Just how absurd it is to impose a strictly patrolled demarcation between modernist aesthetics and socio-political utopianism left or right in the first part of the twentieth century is clear when the art-historical lens is widened to take in the visionary hopes that lay behind many avant-garde movements. Several of their most important manifestos offered wholesale rejections of the aestheticist ideal of art as a spiritual refuge from a decadent material world. They show how some artists believed they were launching a spiritual revolution (albeit conceived in strikingly different ways) that would solve the moral and existential crisis of modernity and transform material civilization from within. One pioneer of this revaluation of the function of art was Filippo Marinetti. His Futurist Manifesto of 1909 sought to unleash a spring-tide of dynamism in harmony with the technological revolution pulsing through the West which would drown the gerontocracy of the old Italy with its sclerotic cult of gradualism, tradition and antiquity and open the flood gates to the new:

It is from Italy that we launch through the world this violently upsetting incendiary manifesto of ours. With it, today, we establish Futurism, because we want to free this land from its smelly gangrene of professors, archaeologists, tour-guides and antiquarians. For too long has Italy been a dealer in second-hand clothes. We mean to free her from the numberless museums that cover her like so many graveyards.40

A year later Wassily Kandinsky published his reflections Concerning the Spiritual in Art which proclaimed that ‘anyone, who absorbs the innermost hidden treasures of art, is an enviable partner in building the spiritual pyramid, which is meant to reach into heaven.’ As result:

Art must be an integral part of life. It can’t be limited to museums. Non-objective painting has such a great force that no museum or gallery can contain it. Every person who sees these masterpieces will be permanently affected by them. The people who designed this Museum knew that. Kandinsky, Bauer, Hilla Rebay, and Mr. Guggenheim to me are the symbols of creative progress.
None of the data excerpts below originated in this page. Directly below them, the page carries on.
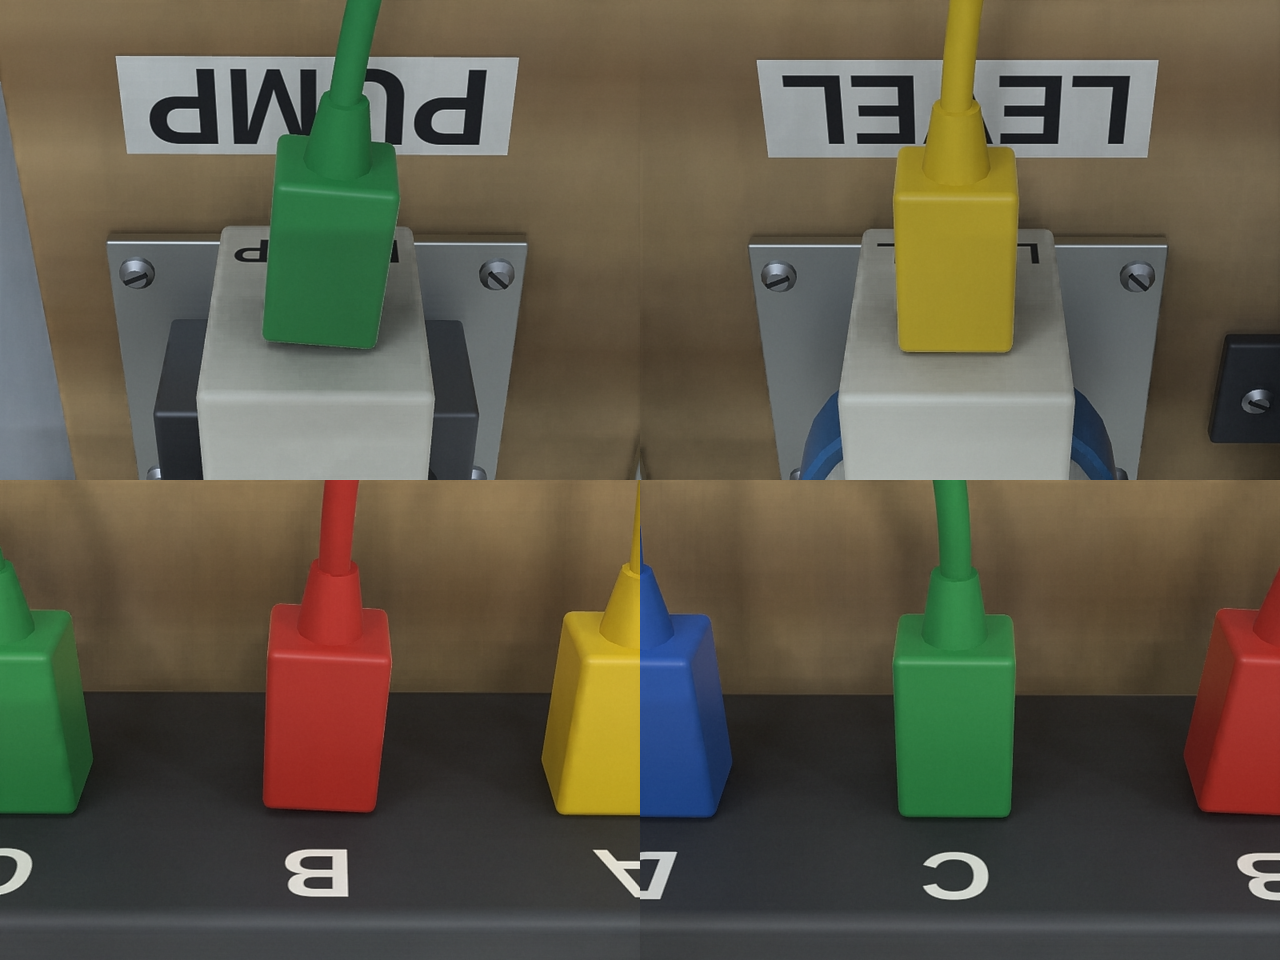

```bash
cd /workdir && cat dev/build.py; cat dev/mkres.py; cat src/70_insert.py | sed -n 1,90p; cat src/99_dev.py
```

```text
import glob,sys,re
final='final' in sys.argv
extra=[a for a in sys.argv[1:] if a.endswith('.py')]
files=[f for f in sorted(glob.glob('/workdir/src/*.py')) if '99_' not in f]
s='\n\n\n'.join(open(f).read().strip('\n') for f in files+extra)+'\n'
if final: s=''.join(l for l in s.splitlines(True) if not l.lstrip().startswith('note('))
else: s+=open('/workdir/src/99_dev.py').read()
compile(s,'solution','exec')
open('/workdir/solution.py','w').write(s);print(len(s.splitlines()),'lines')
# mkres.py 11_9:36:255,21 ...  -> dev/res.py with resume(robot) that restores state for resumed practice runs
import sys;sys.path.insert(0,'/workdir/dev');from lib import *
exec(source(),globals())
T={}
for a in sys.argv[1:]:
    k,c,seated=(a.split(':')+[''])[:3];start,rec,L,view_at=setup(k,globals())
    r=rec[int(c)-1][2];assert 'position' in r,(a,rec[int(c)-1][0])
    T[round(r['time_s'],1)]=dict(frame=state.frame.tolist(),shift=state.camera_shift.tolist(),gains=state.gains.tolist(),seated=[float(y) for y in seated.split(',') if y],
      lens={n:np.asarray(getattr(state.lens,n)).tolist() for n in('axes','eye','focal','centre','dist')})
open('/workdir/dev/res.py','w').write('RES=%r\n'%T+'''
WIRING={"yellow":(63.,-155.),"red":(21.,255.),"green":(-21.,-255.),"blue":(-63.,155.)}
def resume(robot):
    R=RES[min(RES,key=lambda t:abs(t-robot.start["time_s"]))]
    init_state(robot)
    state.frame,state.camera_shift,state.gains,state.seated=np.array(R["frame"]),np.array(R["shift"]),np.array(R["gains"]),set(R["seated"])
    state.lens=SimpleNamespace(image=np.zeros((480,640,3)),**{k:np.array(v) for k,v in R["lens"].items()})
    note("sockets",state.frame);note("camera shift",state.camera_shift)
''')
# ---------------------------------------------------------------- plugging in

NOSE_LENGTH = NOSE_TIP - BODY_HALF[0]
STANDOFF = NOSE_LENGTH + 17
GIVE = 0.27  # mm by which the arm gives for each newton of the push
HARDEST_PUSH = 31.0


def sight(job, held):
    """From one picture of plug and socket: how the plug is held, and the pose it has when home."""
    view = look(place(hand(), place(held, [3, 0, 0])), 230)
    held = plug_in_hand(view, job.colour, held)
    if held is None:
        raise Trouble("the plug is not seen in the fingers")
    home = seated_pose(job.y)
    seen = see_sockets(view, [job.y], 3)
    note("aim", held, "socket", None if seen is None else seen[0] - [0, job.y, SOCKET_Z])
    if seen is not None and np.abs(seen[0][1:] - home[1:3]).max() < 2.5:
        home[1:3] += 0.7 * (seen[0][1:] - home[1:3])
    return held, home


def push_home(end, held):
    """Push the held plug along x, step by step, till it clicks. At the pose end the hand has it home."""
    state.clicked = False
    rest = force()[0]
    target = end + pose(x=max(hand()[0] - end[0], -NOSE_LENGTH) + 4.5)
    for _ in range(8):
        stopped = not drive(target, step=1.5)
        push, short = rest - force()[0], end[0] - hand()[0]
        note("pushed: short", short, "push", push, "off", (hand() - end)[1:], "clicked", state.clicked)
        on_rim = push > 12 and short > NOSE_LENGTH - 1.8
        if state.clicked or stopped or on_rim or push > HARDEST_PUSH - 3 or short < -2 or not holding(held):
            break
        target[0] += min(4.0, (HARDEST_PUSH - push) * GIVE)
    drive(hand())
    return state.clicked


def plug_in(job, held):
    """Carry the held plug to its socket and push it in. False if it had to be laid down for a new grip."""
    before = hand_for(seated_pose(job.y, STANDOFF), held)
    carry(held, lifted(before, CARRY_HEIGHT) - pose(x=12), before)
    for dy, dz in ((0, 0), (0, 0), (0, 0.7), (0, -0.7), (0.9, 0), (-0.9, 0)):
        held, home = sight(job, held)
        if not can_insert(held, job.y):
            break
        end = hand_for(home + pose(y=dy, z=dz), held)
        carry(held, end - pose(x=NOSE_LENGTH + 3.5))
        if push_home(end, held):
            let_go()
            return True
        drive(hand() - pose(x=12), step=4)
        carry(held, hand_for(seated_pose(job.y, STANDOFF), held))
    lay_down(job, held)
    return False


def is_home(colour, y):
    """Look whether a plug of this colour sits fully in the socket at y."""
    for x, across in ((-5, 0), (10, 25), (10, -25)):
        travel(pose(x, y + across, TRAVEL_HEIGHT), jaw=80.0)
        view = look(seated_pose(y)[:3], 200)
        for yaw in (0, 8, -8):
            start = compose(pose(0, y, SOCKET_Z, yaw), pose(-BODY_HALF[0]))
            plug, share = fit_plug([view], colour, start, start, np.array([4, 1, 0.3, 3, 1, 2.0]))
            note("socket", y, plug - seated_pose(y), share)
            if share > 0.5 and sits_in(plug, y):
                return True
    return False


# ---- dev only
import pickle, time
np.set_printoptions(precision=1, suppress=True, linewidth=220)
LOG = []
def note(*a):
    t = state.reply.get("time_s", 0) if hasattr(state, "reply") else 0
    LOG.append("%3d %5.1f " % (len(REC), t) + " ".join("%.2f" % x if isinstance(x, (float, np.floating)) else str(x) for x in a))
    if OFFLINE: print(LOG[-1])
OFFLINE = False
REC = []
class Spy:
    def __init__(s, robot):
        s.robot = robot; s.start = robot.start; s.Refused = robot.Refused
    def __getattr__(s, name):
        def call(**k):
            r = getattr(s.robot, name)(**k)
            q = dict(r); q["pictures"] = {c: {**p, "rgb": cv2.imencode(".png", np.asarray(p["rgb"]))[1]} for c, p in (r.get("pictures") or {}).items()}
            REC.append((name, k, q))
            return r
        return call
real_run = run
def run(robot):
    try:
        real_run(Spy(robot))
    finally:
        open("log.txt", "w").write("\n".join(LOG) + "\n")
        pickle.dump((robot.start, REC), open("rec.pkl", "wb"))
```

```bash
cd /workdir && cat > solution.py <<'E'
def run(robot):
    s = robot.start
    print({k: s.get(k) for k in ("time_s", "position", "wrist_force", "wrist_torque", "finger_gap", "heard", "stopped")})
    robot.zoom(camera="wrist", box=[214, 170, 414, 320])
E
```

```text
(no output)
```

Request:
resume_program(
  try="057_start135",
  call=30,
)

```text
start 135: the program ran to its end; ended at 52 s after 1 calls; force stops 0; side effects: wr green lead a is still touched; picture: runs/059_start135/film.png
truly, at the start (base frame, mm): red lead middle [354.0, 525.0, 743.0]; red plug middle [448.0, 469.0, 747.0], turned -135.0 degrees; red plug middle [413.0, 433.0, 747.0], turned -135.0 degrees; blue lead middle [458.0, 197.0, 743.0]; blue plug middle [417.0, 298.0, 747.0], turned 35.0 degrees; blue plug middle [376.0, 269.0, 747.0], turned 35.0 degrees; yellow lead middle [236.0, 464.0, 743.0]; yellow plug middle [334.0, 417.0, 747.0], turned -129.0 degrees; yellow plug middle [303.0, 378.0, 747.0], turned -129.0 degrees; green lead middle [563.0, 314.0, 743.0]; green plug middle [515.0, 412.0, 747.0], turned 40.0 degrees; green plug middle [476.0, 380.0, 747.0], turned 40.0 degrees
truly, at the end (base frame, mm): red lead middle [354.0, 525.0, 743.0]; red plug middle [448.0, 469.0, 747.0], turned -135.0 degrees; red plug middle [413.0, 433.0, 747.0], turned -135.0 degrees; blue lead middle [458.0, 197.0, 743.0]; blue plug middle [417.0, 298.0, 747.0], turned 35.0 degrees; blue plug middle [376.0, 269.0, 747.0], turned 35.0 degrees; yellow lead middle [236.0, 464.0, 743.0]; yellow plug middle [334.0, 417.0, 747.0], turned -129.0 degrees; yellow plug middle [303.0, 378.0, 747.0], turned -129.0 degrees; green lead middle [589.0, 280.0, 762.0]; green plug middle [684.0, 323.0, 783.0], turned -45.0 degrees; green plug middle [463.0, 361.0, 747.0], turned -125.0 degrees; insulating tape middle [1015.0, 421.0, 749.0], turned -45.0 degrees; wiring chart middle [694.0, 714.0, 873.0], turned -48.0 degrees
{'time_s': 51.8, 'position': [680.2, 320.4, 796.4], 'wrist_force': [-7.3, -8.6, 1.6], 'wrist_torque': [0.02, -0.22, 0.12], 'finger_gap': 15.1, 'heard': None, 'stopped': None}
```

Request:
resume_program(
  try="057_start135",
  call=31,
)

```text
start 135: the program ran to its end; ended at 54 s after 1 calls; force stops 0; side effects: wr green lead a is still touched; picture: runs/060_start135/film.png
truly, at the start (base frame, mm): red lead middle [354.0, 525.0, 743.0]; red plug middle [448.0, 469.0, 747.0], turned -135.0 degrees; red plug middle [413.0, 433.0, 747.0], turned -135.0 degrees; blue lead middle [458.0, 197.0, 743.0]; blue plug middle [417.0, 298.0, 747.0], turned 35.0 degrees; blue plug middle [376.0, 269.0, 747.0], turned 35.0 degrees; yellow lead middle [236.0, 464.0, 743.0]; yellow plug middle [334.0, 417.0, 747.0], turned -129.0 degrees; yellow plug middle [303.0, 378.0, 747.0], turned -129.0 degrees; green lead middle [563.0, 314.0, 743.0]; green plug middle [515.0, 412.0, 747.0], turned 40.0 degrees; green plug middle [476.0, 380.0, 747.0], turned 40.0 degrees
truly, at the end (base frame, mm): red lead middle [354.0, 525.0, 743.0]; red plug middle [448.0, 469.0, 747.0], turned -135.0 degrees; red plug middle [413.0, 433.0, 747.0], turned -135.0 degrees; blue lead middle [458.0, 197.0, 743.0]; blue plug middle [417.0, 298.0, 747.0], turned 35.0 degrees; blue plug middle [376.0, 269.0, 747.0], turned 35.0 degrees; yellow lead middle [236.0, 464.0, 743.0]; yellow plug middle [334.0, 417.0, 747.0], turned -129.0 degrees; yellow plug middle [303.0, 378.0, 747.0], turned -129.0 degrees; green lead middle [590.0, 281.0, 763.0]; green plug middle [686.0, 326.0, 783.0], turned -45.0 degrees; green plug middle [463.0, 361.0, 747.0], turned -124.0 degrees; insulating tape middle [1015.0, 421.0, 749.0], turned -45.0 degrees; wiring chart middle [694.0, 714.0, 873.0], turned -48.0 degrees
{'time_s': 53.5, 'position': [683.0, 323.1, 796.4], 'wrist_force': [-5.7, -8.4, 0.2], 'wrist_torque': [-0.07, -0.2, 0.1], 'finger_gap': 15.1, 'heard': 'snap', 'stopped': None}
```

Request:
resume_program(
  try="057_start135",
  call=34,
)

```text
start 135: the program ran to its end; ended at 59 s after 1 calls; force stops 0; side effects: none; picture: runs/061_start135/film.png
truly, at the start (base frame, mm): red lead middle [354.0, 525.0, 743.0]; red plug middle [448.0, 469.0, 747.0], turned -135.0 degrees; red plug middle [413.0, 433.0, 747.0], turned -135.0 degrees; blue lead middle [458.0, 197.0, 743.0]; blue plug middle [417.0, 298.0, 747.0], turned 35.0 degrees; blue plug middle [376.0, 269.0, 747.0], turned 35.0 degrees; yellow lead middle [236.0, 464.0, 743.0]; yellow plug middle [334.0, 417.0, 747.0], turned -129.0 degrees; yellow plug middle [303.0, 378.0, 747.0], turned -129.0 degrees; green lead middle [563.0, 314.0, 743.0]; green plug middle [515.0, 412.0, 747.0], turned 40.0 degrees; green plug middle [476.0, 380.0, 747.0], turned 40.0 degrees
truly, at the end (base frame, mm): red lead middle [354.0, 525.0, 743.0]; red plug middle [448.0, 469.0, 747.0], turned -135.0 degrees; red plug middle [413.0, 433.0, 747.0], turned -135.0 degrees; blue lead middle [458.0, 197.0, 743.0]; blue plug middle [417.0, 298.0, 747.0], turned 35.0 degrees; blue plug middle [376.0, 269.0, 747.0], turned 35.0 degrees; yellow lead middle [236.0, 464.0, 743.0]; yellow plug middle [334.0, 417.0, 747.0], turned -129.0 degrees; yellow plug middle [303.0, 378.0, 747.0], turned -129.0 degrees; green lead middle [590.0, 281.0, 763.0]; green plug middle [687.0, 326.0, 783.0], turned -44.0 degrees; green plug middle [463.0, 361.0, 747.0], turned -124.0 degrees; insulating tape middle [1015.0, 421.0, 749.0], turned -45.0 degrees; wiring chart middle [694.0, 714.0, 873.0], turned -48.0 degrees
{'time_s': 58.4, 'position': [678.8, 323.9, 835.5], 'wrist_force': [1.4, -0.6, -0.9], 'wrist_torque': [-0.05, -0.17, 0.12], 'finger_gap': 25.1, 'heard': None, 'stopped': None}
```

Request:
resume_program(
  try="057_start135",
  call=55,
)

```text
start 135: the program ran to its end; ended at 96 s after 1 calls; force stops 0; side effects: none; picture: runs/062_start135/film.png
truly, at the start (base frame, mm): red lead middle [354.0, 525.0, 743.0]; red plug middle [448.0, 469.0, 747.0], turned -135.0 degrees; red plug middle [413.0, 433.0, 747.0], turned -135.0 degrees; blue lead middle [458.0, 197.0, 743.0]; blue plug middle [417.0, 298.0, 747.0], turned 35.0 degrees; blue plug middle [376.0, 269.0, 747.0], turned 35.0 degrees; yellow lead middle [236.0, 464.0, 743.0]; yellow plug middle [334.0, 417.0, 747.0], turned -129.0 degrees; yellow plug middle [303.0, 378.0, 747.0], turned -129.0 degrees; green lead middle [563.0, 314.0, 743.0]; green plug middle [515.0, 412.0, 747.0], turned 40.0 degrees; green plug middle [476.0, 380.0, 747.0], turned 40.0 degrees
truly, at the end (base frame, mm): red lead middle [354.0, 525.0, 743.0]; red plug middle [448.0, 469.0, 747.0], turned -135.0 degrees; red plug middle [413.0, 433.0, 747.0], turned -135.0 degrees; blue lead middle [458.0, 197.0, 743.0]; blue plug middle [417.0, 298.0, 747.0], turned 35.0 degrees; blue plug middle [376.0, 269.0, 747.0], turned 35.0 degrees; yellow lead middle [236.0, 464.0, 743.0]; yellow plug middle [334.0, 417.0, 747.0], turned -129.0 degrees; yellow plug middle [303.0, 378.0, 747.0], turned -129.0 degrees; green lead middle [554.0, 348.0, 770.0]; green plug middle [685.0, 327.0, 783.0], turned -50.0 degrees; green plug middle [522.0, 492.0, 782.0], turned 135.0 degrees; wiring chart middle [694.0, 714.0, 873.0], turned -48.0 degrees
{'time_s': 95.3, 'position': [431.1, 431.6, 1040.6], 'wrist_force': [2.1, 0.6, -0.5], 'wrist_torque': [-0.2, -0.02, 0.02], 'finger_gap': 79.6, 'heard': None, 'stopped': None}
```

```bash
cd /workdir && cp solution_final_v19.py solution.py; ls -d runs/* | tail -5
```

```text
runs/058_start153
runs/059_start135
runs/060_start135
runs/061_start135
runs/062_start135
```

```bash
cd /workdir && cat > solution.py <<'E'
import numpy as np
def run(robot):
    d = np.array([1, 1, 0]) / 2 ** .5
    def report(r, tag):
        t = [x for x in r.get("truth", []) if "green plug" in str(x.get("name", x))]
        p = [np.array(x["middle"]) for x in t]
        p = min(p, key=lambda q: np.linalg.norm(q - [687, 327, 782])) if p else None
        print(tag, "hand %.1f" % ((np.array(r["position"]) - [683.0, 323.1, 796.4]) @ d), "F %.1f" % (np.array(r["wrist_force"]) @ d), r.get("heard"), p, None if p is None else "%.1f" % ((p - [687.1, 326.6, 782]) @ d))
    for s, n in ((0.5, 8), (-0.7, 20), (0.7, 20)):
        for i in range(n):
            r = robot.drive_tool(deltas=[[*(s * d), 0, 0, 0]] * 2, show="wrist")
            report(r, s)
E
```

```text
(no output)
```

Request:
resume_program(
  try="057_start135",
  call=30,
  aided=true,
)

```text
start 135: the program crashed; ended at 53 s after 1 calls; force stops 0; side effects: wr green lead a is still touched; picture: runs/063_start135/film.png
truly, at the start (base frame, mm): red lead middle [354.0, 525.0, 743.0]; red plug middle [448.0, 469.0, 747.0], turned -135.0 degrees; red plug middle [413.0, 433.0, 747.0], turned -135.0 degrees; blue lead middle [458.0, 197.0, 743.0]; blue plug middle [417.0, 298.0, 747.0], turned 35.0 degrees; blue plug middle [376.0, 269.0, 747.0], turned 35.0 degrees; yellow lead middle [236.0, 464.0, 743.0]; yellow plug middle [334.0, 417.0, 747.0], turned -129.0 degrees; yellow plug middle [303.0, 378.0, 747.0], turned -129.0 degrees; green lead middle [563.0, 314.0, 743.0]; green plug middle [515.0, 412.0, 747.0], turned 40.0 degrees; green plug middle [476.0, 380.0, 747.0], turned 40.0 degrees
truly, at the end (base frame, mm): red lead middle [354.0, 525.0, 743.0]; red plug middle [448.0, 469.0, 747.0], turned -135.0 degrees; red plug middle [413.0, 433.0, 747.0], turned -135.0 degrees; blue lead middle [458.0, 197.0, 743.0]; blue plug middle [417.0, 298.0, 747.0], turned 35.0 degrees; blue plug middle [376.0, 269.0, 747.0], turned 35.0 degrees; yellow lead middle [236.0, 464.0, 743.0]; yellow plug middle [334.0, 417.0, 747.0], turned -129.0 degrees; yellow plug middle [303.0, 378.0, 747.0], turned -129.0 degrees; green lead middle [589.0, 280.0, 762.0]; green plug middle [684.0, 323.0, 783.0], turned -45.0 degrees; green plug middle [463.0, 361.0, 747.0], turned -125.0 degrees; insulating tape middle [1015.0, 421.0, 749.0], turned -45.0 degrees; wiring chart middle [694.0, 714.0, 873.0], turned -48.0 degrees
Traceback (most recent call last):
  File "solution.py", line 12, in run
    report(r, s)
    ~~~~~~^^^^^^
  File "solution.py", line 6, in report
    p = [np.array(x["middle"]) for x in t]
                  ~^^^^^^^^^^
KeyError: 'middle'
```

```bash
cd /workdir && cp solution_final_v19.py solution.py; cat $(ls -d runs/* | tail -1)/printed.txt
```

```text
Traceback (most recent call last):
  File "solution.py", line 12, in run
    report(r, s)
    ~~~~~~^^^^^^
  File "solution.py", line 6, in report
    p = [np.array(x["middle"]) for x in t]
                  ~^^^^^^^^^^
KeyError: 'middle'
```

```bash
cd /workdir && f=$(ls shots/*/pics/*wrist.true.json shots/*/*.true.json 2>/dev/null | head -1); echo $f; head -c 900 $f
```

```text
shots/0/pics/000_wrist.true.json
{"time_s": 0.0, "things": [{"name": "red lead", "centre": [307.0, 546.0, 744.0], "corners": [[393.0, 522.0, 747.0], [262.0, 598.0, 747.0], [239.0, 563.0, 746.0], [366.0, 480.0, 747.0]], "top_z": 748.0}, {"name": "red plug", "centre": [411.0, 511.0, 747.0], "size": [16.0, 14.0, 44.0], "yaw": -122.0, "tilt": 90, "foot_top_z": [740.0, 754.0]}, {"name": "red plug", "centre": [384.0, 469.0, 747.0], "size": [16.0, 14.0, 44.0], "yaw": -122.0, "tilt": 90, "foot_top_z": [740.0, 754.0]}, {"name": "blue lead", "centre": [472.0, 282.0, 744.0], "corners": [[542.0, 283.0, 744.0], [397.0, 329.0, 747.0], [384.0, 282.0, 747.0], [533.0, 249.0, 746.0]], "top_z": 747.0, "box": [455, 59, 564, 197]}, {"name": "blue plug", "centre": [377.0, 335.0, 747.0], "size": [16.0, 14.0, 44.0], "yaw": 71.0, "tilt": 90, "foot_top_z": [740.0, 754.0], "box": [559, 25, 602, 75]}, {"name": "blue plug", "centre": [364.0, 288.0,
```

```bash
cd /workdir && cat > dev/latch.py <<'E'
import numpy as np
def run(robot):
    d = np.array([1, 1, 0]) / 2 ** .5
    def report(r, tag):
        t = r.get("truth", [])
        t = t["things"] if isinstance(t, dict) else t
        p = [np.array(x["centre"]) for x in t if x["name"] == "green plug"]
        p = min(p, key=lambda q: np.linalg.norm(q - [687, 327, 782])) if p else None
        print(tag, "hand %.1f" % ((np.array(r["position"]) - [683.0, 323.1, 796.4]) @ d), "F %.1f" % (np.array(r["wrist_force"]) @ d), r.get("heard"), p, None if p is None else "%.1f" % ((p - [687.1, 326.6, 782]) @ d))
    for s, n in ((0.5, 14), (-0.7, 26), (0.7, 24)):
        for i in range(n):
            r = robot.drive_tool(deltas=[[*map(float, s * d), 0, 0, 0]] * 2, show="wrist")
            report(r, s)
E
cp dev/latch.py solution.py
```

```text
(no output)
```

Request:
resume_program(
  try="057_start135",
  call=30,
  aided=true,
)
It is the artist alone who can save our civilization from chaos, by pointing the way to the world of tomorrow.41

Even Dada, often associated with nihilism and infantilism, can be seen as a movement of collective creativity and societal renewal, intent on mobilizing at the height of the mass slaughter, launched by those appalled by the horrors of the First World War and the apparent suicide of the West. It called upon all those touched by art to create a mental tabula rasa of the civilizational values that had led European nations into the cul-de-sac of mutual destruction and create the basis of a new start for humanity.42 This is the spirit behind Tzara’s exhortation in the Second Dada Manifesto of March 1918, nine months before the end of that terrible war of apocalyptic violence:

Let each man proclaim: there is a great negative work of destruction to be accomplished. We must sweep and clean. Affirm the cleanliness of the individual after the state of madness, aggressive complete madness of a world abandoned to the hands of bandits, who rend one another and destroy the centuries. Without aim or design, without organization: indomitable madness, decomposition. Those who are strong in words or force will survive, for they are quick in defence, the agility of limbs and sentiments flames on their faceted flanks.43

In a notably more optimistic vein, now the war had finished and the Second Reich had been abolished, Walter Gropius is no less utopian in the Manifesto of the State Bauhaus published six months after the end of the war. Replete with a striking cover depicting Feininger’s woodcut of a cathedral surrounded by Expressionist beams of light, he presented the opening of a school which based architectural training, design and practice on the values of medieval artisans as the first stage in the creation of a new humanistic religion:

So let us therefore create a new guild of craftsmen, free of the divisive class pretensions that endeavoured to raise a prideful barrier between craftsmen and artists! Let us strive for, conceive and create the new building of the future that will unite every discipline, architecture and sculpture and painting, and which will one day rise heavenwards from the million hands of craftsmen as a clear symbol of a new belief to come.44

Similarly the ten issues of the journal The Surrealist Revolution (1924–1928) made it abundantly clear that the Surrealists saw their movement as a catalyst to the comprehensive transformation of the West. It is accepted within standard art history that:

The group aimed to revolutionize human experience, including its personal, cultural, social, and political aspects, by freeing people from what they saw as false rationality, and restrictive customs and structures. Breton proclaimed, the true aim of Surrealism is ‘long live the social revolution, and it alone!’ To achieve this goal, at various times surrealists aligned with communism and anarchism.45

Moreover, if we look further into the sources of such declarations we see that their visionary optimism was influenced by other movements in ideas not normally associated with modernism. Futurists, Expressionists, Dadaists, Sorelians, and radical aesthetes from Van Gogh, Rilke, Stravinsky, D’Annunzio to Virginia Woolf, Bernard Shaw, Wyndham Lewis, and Ernst Jünger believed in the spiritual bankruptcy or insubstantiality of the modern world in its present form.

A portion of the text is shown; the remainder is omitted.